In 2007, the engineer started drawing up plans and designing a modular, state of the art kitchen for the disabled. He took it to a series of government agencies but was roundly rejected by all.
So in 2010, he plonked his own money into three stalls at Balestier Market Food Centre serving nasi lemak, desserts and vegetarian fare, staffed by the blind, deaf, mentally ill and a former convict. The first month, they turned over all of $97. They wore badges stating their disability but nobody cared. He realised that with Singaporeans, only taste mattered.
He reworked the recipes. Ten months later, the three stalls were raking in $22,000 a month combined, but the owners wanted the stalls back. So he spent a few months visiting more than 30 religious organisations and commercial canteens to find a reasonably priced site.
"The first question they asked me was: Are you a Christian? So I told them: 'Does it matter if I'm a Christian? If I'm blind, I'm blind. If I'm deaf, I'm deaf.' Then I went to a temple, also cannot. At the end of the day, I learnt that kindness has no religion and no politics."
The atheist began borrowing money to realise his dream kitchen. He scoured scrap yards in Johor in Malaysia for used kitchen equipment, then modified it.
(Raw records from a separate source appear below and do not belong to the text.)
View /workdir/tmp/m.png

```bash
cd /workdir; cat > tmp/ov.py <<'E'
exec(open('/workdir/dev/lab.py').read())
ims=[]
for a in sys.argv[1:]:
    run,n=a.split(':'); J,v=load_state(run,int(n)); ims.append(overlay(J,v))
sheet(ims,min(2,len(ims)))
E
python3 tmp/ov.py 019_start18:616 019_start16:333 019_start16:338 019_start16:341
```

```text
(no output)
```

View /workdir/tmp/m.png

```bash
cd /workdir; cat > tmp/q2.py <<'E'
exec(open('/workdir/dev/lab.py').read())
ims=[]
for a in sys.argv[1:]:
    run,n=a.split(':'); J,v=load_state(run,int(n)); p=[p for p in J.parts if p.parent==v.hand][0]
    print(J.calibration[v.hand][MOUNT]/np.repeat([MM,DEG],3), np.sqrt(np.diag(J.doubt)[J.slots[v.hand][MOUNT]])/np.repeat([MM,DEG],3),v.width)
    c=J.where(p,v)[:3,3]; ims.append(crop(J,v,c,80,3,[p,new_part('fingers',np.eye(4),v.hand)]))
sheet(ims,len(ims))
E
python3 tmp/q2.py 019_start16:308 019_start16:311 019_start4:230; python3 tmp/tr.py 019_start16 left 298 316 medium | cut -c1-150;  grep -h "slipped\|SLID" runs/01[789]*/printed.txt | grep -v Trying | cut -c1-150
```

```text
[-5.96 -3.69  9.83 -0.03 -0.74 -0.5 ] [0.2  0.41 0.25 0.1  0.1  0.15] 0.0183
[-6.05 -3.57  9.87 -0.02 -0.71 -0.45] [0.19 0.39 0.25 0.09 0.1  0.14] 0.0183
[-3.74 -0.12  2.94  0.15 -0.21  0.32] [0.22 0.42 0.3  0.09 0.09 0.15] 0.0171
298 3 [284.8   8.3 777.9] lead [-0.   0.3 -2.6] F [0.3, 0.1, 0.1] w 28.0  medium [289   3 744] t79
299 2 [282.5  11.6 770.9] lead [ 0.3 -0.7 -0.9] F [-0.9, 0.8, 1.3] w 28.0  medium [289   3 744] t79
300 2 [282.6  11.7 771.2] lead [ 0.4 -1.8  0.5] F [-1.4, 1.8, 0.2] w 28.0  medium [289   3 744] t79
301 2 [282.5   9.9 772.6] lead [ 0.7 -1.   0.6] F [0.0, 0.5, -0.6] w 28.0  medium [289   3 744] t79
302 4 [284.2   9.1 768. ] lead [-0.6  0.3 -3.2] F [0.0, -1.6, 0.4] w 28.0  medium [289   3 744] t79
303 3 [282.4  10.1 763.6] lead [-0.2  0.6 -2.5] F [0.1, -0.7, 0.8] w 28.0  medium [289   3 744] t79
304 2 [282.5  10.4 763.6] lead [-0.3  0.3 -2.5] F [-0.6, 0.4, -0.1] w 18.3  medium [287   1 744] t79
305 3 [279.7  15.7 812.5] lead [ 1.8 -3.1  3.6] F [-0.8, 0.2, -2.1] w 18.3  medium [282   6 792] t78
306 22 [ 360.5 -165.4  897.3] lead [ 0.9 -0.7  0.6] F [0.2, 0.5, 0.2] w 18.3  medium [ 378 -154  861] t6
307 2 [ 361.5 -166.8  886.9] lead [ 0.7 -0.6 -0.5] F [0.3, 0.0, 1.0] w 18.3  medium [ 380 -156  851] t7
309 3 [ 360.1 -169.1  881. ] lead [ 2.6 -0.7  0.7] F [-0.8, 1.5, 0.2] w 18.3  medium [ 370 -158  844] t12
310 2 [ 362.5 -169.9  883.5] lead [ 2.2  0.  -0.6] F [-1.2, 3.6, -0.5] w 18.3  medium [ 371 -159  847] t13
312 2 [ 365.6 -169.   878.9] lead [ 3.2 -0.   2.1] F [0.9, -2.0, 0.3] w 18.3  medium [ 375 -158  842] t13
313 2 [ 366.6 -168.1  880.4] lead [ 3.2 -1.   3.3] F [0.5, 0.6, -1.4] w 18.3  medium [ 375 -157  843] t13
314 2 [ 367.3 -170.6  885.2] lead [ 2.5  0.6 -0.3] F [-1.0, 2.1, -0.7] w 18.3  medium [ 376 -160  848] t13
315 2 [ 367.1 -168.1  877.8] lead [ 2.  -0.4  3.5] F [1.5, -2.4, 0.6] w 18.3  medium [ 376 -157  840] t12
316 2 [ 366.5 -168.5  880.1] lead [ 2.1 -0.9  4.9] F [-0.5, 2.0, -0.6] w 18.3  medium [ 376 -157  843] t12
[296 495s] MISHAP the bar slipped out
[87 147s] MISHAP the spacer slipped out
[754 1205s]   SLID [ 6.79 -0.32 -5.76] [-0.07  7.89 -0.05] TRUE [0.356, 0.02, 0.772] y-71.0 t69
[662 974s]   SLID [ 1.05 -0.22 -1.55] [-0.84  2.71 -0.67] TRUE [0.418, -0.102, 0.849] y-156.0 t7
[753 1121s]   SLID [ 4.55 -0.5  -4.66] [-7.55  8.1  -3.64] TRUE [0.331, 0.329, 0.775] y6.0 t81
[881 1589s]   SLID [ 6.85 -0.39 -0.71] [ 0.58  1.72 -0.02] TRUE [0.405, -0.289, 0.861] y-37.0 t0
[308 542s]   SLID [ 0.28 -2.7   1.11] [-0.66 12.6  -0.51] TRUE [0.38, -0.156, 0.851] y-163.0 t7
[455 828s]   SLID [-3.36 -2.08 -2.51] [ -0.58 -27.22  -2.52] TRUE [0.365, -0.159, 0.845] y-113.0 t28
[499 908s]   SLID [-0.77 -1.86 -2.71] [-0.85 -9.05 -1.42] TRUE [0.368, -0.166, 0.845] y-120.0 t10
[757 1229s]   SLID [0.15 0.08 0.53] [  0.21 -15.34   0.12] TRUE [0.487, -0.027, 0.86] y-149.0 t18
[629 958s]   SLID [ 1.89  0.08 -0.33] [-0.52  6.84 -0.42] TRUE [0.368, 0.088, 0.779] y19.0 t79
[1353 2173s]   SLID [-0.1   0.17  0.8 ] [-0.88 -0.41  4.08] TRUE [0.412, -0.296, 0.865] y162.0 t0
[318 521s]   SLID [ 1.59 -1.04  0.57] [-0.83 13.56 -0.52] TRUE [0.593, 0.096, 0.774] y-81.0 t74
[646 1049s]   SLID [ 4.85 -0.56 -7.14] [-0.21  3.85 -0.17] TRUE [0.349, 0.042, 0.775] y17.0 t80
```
Today, his kitchen has a one-hand noodle cooking machine, Braille cash registers and height adjustable worktops.
He made the decision to do this at age 51 because he felt it was the right season to "give back". "Life is divided. From 0 to 25, you learn. From 25 to 50, you earn, your reputation, your money and so forth. But 50 and onwards, you return. As the Chinese say, shen bu dai lai, si bu dai qu. You can't take it with you," he sums up.
As he puts it, it was either build a Dignity Kitchen or buy a luxury saloon car. He chose the former, with the support of his wife, a senior building manager with the Housing Board, and their two sons, aged 17 and 19.
The time-strapped man, who lives in a West Coast condominium and drives a Mercedes E Class, says he's since given up most of his hobbies, including golf and cycling.
Ms Ang Bee Lian, CEO of the National Council of Social Service, whom he credits as his "mentor" over the past few years, says: "His exemplary perseverance, concern and giving spirit is inspirational... He has shown through action what is possible, what is courageous and what is service to those with special needs."
But Mr Koh confides he has been racked with self-doubt along the way. "Is it all worth it?" he is fond of asking, and not in a rhetorical way.
He confides that he still doesn't know the answer. What he does know, is that "failure is when you stop trying".
Mr Koh on....
The work the elderly do
One of the things I don't like seeing is the elderly wiping tables or cleaning toilets. It's not right. Give them something they love to do, like cooking or running a stall, which is what they do at Dignity Kitchen.
What residents of old folk’s homes really want
A lot of people go to old folk’s homes to entertain them. Don't do that. You know why? When you go there, they have to dress up for you, clap and sing for you. For whose benefit is it? What do the elderly really want? They want to go out, so take them for outings instead.